Станция курдская! Курды жили у нас, на соседней улице, у них была куча детей, и они были нищие. А мы нищие? Мы обыкновенные.
А вот и дом наш - до него надо немного пройти, пять или шесть домов миновать, вот он, наш дом, улица Павлова, яблони старые три штуки, и груша одна. Одна единственная, она не наша, но какие вкусные у неё плоды - в сто раз лучше наших яблок, может, и в тысячу. А за домом - чьи-то огроды, сады, а надо всем - гора Машук, похожая на обёрнутый в зелёную фольгу шоколадный трюфель.
Реббе Элигулашвили любит трюфели, один трюфель - один стакан "армуды" с чаем. А мы смотрим, как он пьёт чай, сосредоточено, аккуратно ест трюфель, посасывает его, зубов у него нет, а пальцы тёмные, как корни дерева. Внутри каждого трюфеля - орешек, но реббе не может его съесть, и около него на столе - небольшая кучка орехов. Реббе думает о чём-то, мечтательно глядя вверх, не смотрит на нас, "армуды" дымится, потом он опускает глаза, замечает, что мы глядим на него, улыбается и достаёт из коробки трюфеля, нате, ешьте, говорит. Мы берём по одной штуке, держим в руках, есть неудобно, шоколадные конфетки тают, тают, исчезают на глазах.

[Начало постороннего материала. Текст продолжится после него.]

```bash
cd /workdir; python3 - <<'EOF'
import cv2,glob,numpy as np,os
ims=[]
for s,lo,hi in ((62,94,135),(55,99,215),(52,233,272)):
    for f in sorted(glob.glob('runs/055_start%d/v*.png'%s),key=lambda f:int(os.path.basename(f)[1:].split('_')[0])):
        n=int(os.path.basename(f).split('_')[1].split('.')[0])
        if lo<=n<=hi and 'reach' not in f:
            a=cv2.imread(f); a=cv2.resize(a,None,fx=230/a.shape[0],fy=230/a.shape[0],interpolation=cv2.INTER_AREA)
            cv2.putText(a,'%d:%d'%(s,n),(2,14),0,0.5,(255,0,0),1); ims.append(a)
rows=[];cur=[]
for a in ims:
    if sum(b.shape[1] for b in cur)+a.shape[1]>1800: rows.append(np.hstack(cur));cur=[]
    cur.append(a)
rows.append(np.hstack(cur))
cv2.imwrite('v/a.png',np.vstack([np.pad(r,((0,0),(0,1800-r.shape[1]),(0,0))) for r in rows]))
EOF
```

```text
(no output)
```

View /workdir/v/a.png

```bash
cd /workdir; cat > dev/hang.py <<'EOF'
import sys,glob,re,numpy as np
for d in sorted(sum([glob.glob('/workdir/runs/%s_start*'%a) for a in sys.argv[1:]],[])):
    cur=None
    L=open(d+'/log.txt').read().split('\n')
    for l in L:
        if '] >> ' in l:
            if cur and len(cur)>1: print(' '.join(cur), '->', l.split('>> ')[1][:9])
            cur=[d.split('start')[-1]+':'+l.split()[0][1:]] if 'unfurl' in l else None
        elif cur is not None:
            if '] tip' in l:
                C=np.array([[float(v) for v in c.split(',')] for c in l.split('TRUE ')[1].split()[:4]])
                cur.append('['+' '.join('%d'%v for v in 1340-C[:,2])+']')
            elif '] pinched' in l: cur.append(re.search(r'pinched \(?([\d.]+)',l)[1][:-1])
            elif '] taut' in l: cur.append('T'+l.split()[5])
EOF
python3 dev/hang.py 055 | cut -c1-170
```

На глазах отчего-то пелена, ничего толком не разглядеть, и воздуха не хватает, тянет тебя куда-то наверх, а вот ты и выходишь на свет, это же море, ты бы в море, а теперь всё видно, теперь и звуки появились, и много-много света. Столько света бывает, только если в нашем Баку выпадает снег - кругом слепящий свет, такой, что смотреть больно, правда, не каждый год такое удовольствие. А в тот год, когда снег у нас выпал, Габо Элигулашвили умер, и мы с дедом пошли в его дом, и я всю дорогу думал, как должны выглядеть его мёртвые глаза, и боялся идти, но деду не говорил, и когда мы вошли в дом, я даже зажмурился, дом был до краёв полон плача, как стакан "армуды" - чая, но когда я открыл глаза, то не увидел ничего страшного, был только лежащий на полу небольшой свёрток полосатой материи, в который превратился реббе, а вокруг него горело множество зажжённых свечек.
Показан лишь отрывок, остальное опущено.